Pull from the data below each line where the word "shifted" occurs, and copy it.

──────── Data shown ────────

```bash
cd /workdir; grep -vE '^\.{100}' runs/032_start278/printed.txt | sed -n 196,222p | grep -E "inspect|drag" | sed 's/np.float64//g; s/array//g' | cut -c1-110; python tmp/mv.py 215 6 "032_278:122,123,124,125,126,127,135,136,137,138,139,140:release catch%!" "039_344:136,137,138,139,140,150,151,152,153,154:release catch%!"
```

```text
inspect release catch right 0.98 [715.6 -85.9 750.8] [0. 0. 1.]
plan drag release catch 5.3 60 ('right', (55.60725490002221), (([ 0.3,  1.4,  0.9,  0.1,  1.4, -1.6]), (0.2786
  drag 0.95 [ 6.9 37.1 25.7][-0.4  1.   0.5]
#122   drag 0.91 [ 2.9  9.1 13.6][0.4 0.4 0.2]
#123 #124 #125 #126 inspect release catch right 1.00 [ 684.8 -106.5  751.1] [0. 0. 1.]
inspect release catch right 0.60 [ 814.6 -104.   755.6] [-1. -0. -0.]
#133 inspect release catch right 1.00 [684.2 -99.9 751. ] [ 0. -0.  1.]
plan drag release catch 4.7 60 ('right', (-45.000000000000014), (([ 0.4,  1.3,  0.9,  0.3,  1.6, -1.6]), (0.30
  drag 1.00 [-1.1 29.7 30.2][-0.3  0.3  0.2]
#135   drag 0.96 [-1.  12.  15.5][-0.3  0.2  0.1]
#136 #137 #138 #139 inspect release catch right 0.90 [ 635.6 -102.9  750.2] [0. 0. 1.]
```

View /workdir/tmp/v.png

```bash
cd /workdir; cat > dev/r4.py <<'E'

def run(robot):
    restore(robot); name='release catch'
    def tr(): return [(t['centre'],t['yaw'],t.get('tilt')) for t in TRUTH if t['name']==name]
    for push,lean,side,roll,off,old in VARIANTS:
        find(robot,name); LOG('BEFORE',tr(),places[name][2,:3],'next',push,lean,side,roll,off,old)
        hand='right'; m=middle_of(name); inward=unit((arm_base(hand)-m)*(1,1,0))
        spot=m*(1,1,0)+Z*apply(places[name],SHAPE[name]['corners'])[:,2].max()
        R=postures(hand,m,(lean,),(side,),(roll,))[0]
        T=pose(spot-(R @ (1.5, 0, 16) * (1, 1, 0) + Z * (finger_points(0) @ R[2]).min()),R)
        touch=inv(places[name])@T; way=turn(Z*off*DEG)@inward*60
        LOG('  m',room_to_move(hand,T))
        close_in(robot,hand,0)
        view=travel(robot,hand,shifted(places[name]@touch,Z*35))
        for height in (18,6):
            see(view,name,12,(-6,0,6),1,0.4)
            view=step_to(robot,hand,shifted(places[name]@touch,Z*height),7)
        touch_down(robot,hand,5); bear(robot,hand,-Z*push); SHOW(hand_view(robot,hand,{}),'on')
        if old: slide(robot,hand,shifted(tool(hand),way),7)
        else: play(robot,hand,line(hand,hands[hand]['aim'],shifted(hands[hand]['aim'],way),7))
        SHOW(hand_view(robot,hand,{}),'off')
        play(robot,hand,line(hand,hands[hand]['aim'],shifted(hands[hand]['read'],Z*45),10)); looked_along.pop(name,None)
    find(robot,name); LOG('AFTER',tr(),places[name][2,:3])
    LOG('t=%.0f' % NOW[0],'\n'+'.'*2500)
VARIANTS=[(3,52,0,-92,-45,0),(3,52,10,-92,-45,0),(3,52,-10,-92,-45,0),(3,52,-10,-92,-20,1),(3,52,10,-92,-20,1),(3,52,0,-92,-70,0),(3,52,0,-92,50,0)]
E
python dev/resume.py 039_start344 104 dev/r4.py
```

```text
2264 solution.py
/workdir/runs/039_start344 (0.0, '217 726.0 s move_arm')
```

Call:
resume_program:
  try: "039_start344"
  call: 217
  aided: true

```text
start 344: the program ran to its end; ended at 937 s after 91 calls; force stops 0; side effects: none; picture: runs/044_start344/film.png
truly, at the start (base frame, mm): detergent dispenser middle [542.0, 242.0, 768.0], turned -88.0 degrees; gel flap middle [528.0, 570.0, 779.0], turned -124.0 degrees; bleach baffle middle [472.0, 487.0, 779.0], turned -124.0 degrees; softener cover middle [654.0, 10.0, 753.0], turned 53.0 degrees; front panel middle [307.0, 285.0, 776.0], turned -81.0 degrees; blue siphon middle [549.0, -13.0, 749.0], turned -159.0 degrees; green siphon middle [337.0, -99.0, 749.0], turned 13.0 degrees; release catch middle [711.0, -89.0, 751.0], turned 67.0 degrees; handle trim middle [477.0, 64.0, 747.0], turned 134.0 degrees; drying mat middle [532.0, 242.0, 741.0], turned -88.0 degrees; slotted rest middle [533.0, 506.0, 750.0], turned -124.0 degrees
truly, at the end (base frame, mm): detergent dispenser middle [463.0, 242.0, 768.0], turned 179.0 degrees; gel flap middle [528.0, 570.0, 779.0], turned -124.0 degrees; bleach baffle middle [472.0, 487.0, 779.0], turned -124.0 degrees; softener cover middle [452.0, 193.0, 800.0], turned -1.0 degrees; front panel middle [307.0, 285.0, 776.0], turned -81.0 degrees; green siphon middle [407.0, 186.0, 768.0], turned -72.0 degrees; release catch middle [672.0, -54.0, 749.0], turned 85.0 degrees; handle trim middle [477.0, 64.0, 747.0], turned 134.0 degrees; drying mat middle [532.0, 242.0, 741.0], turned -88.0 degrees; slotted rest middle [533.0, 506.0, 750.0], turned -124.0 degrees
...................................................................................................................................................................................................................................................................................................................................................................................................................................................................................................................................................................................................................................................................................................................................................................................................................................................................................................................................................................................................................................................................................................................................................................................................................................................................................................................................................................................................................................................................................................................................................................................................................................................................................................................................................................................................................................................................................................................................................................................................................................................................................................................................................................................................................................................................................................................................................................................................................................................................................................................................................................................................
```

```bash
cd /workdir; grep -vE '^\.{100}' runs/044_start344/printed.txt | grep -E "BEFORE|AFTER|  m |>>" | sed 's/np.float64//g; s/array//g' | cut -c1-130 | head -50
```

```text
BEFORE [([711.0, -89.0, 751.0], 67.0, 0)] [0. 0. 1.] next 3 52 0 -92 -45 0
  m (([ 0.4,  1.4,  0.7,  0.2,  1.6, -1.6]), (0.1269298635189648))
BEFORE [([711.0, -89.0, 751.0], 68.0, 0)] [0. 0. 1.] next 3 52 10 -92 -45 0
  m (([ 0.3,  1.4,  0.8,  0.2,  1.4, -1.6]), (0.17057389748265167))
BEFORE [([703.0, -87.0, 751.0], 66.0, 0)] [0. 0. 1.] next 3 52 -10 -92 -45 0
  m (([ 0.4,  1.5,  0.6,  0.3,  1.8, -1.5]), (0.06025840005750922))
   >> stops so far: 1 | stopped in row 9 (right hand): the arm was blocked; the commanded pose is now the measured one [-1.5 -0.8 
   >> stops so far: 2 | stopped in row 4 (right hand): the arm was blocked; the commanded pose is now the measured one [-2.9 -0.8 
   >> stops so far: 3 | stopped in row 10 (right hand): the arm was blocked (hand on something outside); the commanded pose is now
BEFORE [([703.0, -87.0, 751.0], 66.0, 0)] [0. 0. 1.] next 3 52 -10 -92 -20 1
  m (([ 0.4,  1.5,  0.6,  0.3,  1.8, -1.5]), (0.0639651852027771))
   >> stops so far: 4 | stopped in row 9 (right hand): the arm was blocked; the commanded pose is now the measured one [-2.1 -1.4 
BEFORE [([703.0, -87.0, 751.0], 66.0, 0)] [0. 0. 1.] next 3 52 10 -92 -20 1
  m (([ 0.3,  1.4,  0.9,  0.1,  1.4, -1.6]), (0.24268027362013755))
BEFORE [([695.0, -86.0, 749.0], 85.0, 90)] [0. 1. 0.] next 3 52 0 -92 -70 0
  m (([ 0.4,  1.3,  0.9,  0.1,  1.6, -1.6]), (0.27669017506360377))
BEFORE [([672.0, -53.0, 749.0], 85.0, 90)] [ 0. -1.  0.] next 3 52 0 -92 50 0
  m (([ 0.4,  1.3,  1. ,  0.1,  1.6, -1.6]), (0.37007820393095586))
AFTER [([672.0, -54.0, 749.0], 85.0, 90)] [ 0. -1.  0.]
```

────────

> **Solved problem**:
        view=travel(robot,hand,shifted(places[name]@touch,Z*35))
            view=step_to(robot,hand,shifted(places[name]@touch,Z*height),7)
        if old: slide(robot,hand,shifted(tool(hand),way),7)
        else: play(robot,hand,line(hand,hands[hand]['aim'],shifted(hands[hand]['aim'],way),7))
        play(robot,hand,line(hand,hands[hand]['aim'],shifted(hands[hand]['read'],Z*45),10)); looked_along.pop(name,None)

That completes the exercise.